The University of La Verne baseball field will be dedicated to La Verne alumnus Ben Hines tomorrow at 5 p.m., as part of the Homecoming festivities.

Hines is being honored because of his 20 years of service as a ULV pro­fessor, winning baseball coach and because of his recent success as the Los Angeles Dodgers batting coach.

The ceremony will consist of a pro­clamation by La Verne City Coun­cilman Robert Rodriguez, a plaque presented by University President Dr. Stephen Morgan and a presentation from the Athletic Department and Roland Ortmayer, men’s athletic direc­tor and coach.

Hines will then be “roasted” at a banquet held in his honor in the La Verne Community Center.

Tickets are $25 a person and can be obtained through University Relations.

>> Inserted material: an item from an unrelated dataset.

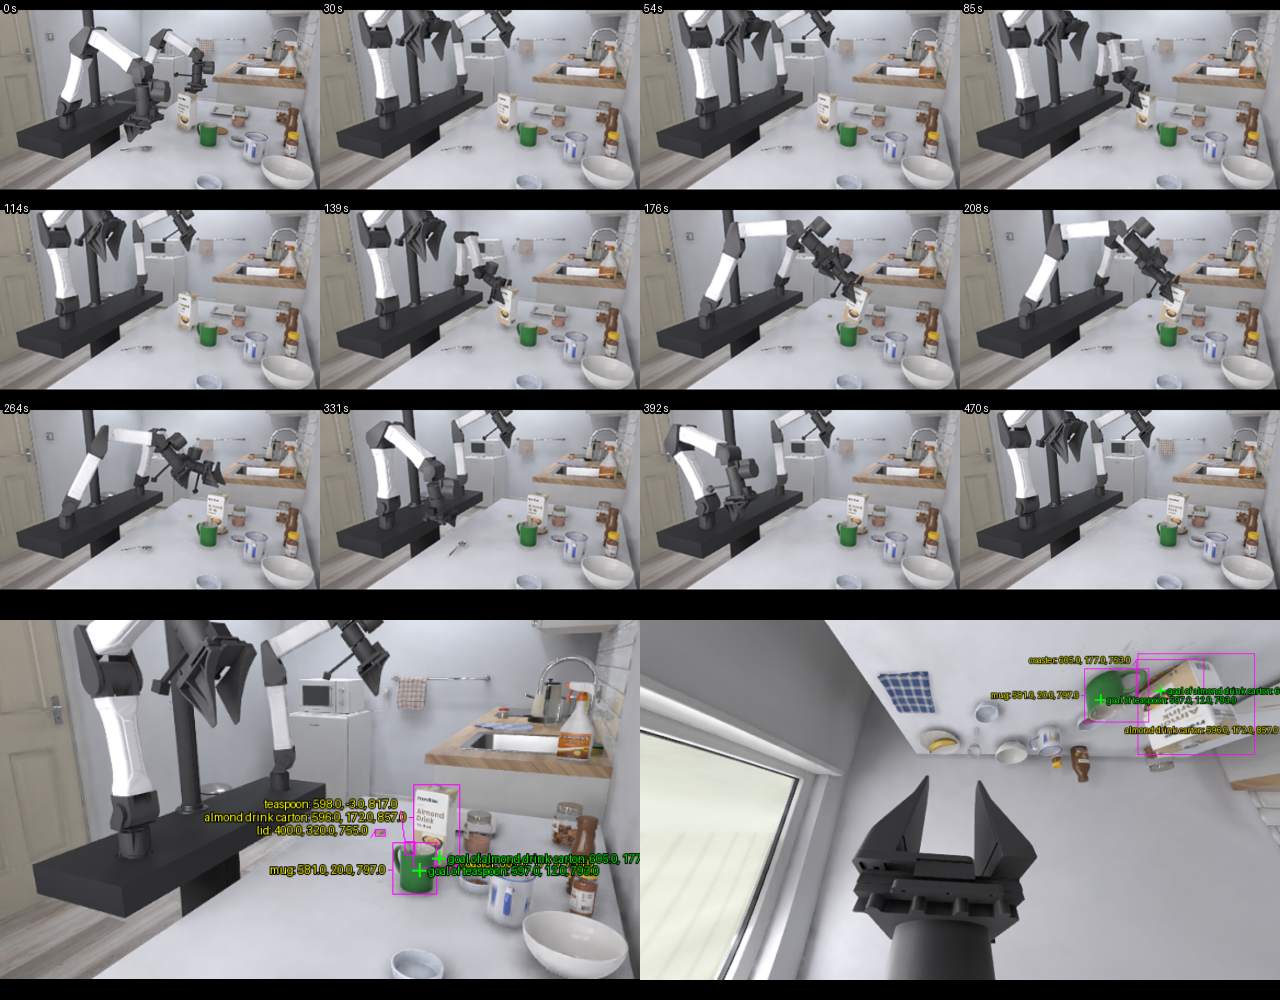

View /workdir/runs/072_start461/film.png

The master of ceremonies for the roast will be Gordon Verrell. Verrell is a 1960 graduate of ULV who works for the Long Beach Press Telegram and is president of the National Baseball Writers of America. Bob Dyer, president of the La Verne Athletic Associaton, will do the welcome. Roasters will include former classmates of Hines, such as Nathan Liskey and Milan Rupel; former La Verne players Bob Dyer and Craig Bowser; Hines’ children Kristi, Bruce and Steve; and Rick Dempsey and Mike Scioscia, who met Hines when he began to work for the Dodgers organization in 1984.

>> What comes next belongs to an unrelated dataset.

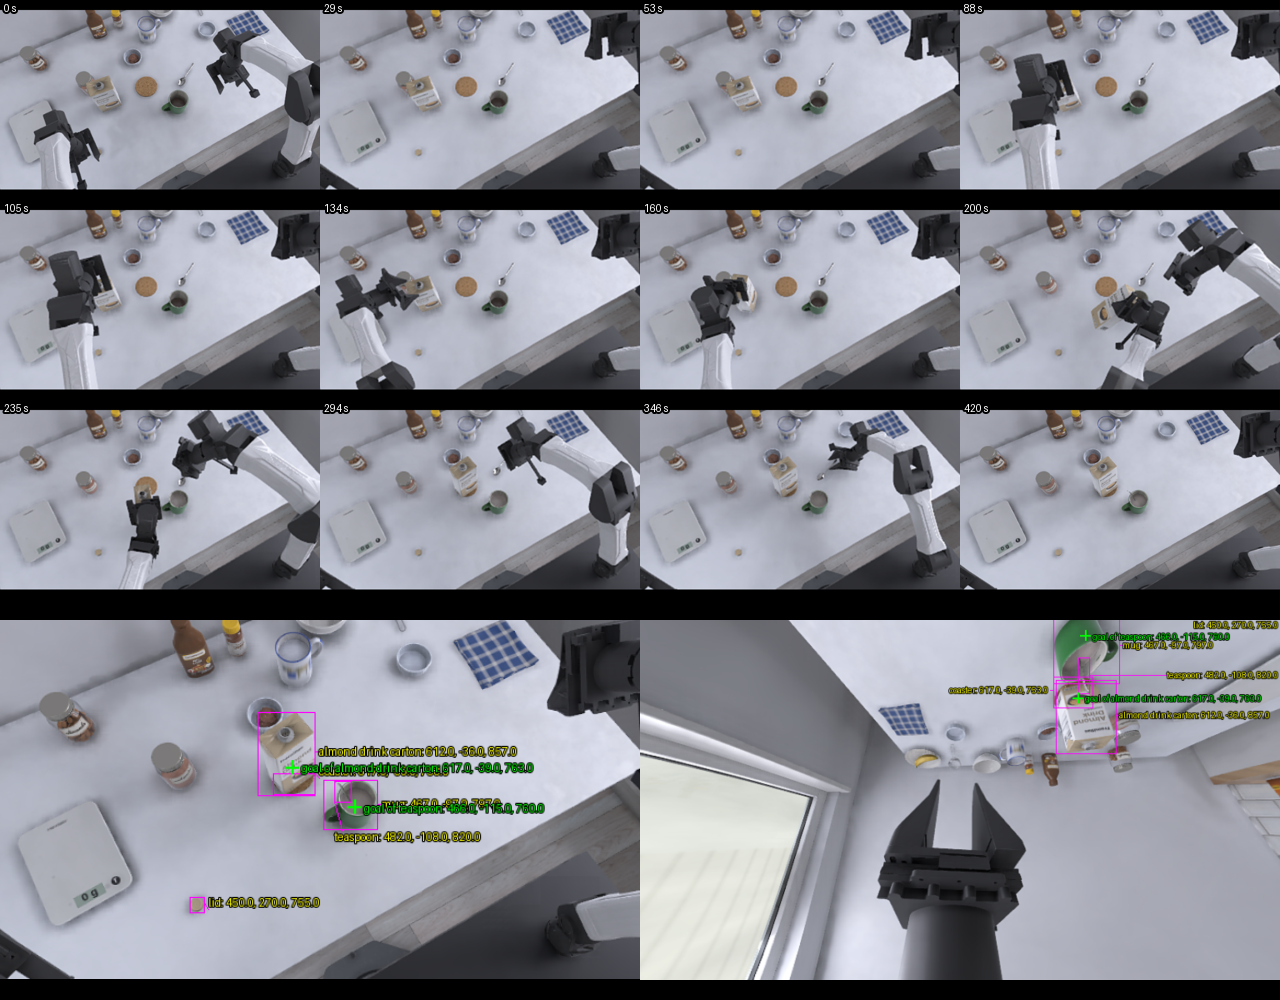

Wanda Hines will next speak on “The Real Ben Hines.” Hines will then get a chance to respond.

Hines joined the La Verne College staff in 1960, two years after his graduation in ’58. Former classmate and self-labeled batboy of La Verne, Milan Rupel, characterized Hines in these words, “Ben personally is the kind of guy who never accepts No. 2. He is quite willing to compete.”

Hines laughingly acknowledged this claim, saying, “I guess that has been a part of my drive. I always felt when I was at La Verne that it should be the best, and that’s what I strived to do.”

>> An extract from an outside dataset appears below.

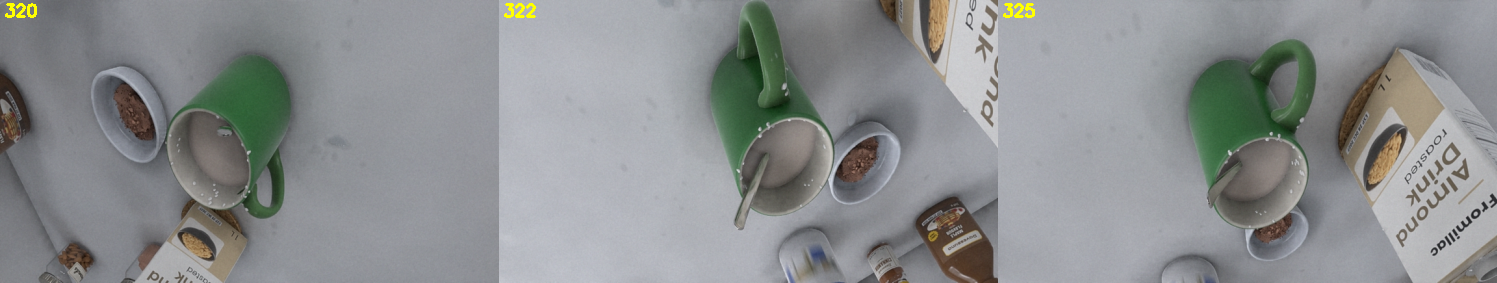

Hines succeeded in his efforts. For 15 seasons, from 1966 to 1980, his baseball teams built a 460-223 record, averaging 30 triumphs per season. He brought La Verne to its first National Association of Intercollegiate Athletics (NAIA) championship in 1972, and was recognized as “Coach of the Year” by the NAIA in 1977.

Hines not only improved La Verne’s baseball team. He and his family are credited with building the baseball stadium that stands today. His family and players built the mound, installed the bleachers, dugouts and lights,
seeded and leveled the field and turned it, in the words of Carol Fetty, ULV public relations director, “into one of the better stadiums in the league.”

Hines left La Verne in ’81 and subsequently worked as assistant coach at Arizona State University, hit­ting instructor for the California Angels and Seattle Mariners, and worked shortly for the Baltimore Orioles as a part-time coach. He spent the 1987 season as batting coach for the Albuquerque Dukes of the Pacific Coast League and helped them win a championship and the league’s batting title.

Hines is recognized today as one of baseball’s foremost batting instructors and has written a book on hitting techniques, entitled, “The Swing’s the Thing.”

He signed on with the Los Angeles Dodgers in 1984 as a roving instructor and then became a batting coach for them in 1985. He is still working for the organization today.

When the announcement was made last homecoming that the baseball field would be dedicated to him, Hines reacted emotionally, expressing his strong ties to the University. One year later, he had this to say, “It feels very nice that a lot of your peers and friends and associates would want to do something this nice in your behalf.”